Ingredients: Boneless Skinless Chicken Breast with Rib Meat, Water, Salt, Sugar, Garlic Powder, Lemon Juice Concentrate, Honey, Onion Powder, Natural Flavor, Dried Vinegar, Rice Starch. Grilled with Clarified Butter (Pasteurized Milk [Butterfat]).
Ingredients: Wheat Flour or Enriched Flour (Wheat Flour or Bleached Wheat Flour, Niacin, Iron, Thiamine Mononitrate, Riboflavin, Folic Acid), Malted Barley Flour, Water, Sugar, Yeast, Palm Oil, Wheat Gluten, Dextrose, Salt, Contains 2% or Less: Natural Flavors, Corn Flour, Soybean Oil, Calcium Sulfate, Mono- and Diglycerides, Sodium Stearoyl Lactylate, Monocalcium Phosphate, Ascorbic Acid, Calcium Peroxide, Enzymes, Calcium Propionate (Preservative), Vegetable Proteins (Pea, Potato, Rice), Sunflower Oil, Turmeric, Paprika, Corn Starch, Wheat Starch, Acetic Acid.
Ingredients: Tomato.
Ingredients: Lettuce.
Ingredients: Soybean Oil, Water, Garlic, Sugar, Salt, Yeast Extract, Natural Flavor, Apple Cider Vinegar, Onion, Potato Protein, Lemon Juice Concentrate, Dried Honey, Citric Acid, Spices, Tamarind, Dried Vinegar.
Ingredients: Salt, Pepper.
Food companies should list each spice.
I do not intend to be harsh. It is real for you. But we cannot build the world around you. But you can build your own world.
....and even then you can’t be sure................
Fast Food is usually neither..............
Neither fish nor fowl...................
The joke at the time what’s hopping at McDonalds?
Been eating at the Scottish restaurant again?
No wonder there are so many boys about with boobs.
You can get kangaroo meat at Sprout's supermarkets. It apparently appeals to dieters because it's low in cholesterol, but it tastes like USDA "Good"-grade beef, the lowest grade available in supermarkets.
... and what’s NOT in it :)
Having eaten at Subway Canada many times, i can confirm that the pseudo chicken is a rubbery and tasteless product that is full of salt. Subway knows that if you cover it with enough veggies, cheese and sauce nobody will really know the difference. What used to be a decent “steak and cheese” sandwich has already become inferior. Instead of actual slices of steak it looks like a mush “pulled beef” mess.

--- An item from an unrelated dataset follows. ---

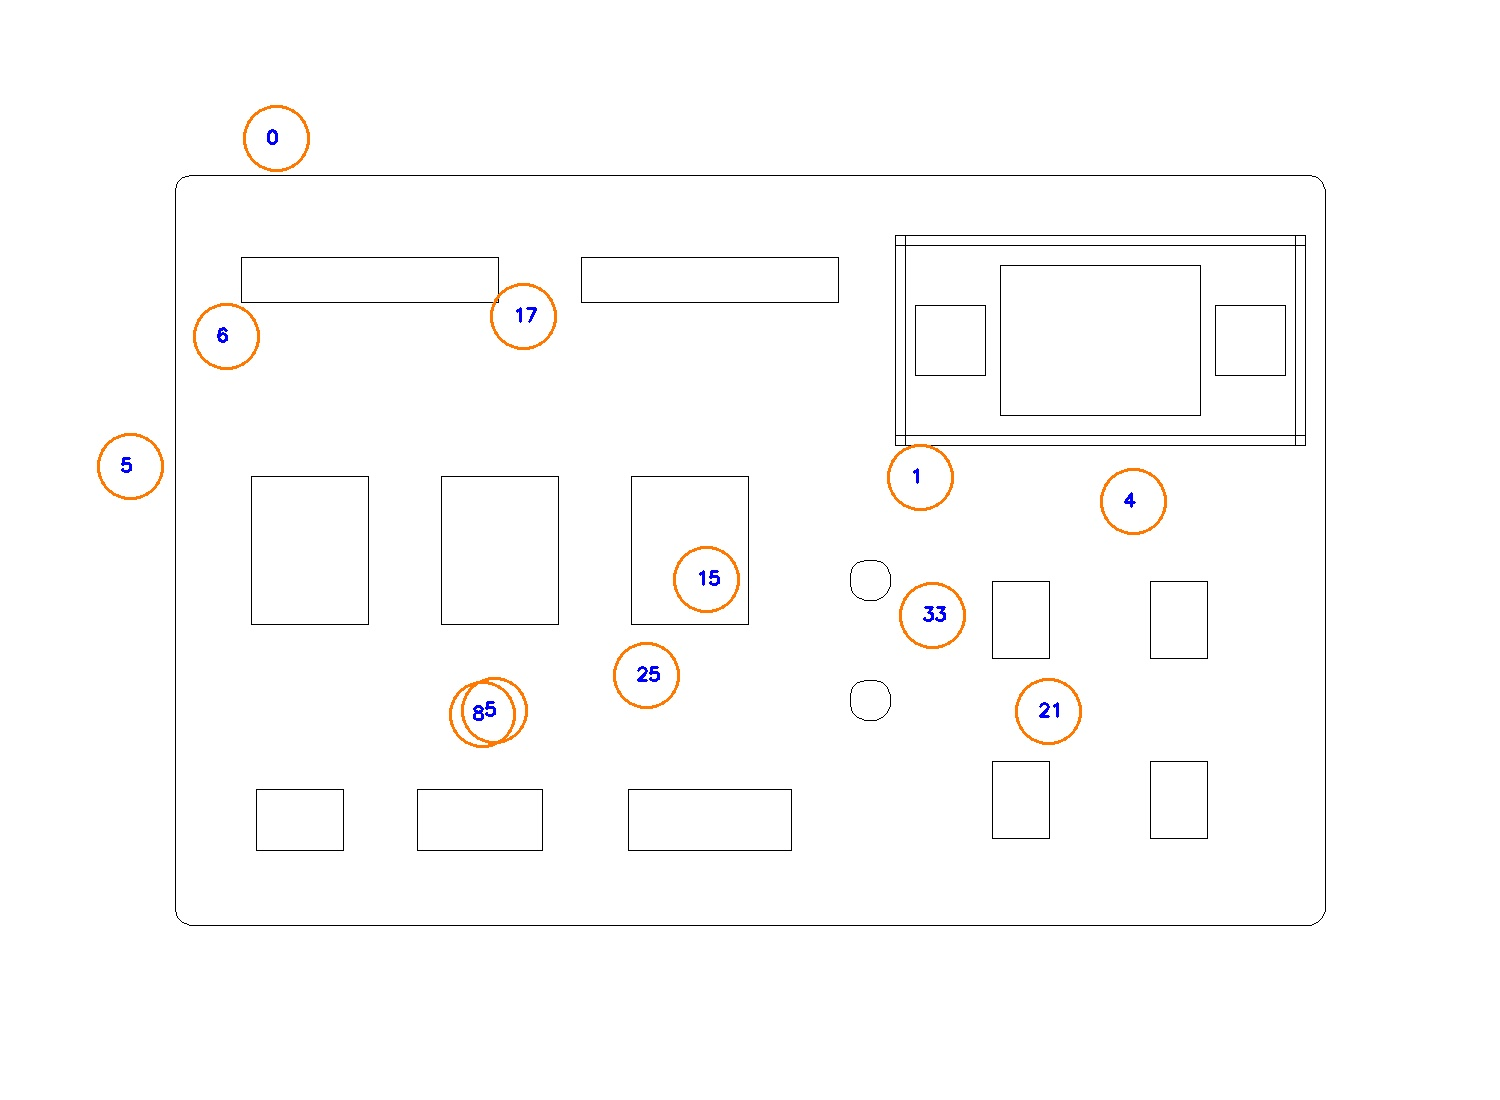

I can see a class action lawsuit being filed over this, which will do little for the consumer but wonders for lawyers. They’ll reach a settlement where Subway will agree to be more truthful in describing the “chicken” content, will agree to a time-limited price reduction on the chicken sandwiches, and where the class action lawyers will get millions in fees.
“theyre held together by fusion.”
Jazz Fusion?
I like the Artisan chicken, but have to add a slathering of Miracle Whip. The chicken is clearly 100% just that. No need to be leery of crusts or additions while grinding.
Q:
Why did the chicken cross the road?
A:
So, it could bathe in a bath of estrogen laced soy and other natural and artificial ingredients.
“The sandwich chain refuted the results of the DNA test in a released statement...”
Another reporter who doesn’t know the meaning of “refuted.”
Go check out your tuna.. it’s probably mostly soy. There is only one or two tunas that are non-soy. I call the soy tuna Barbie tuna because it’s just nasty fillers.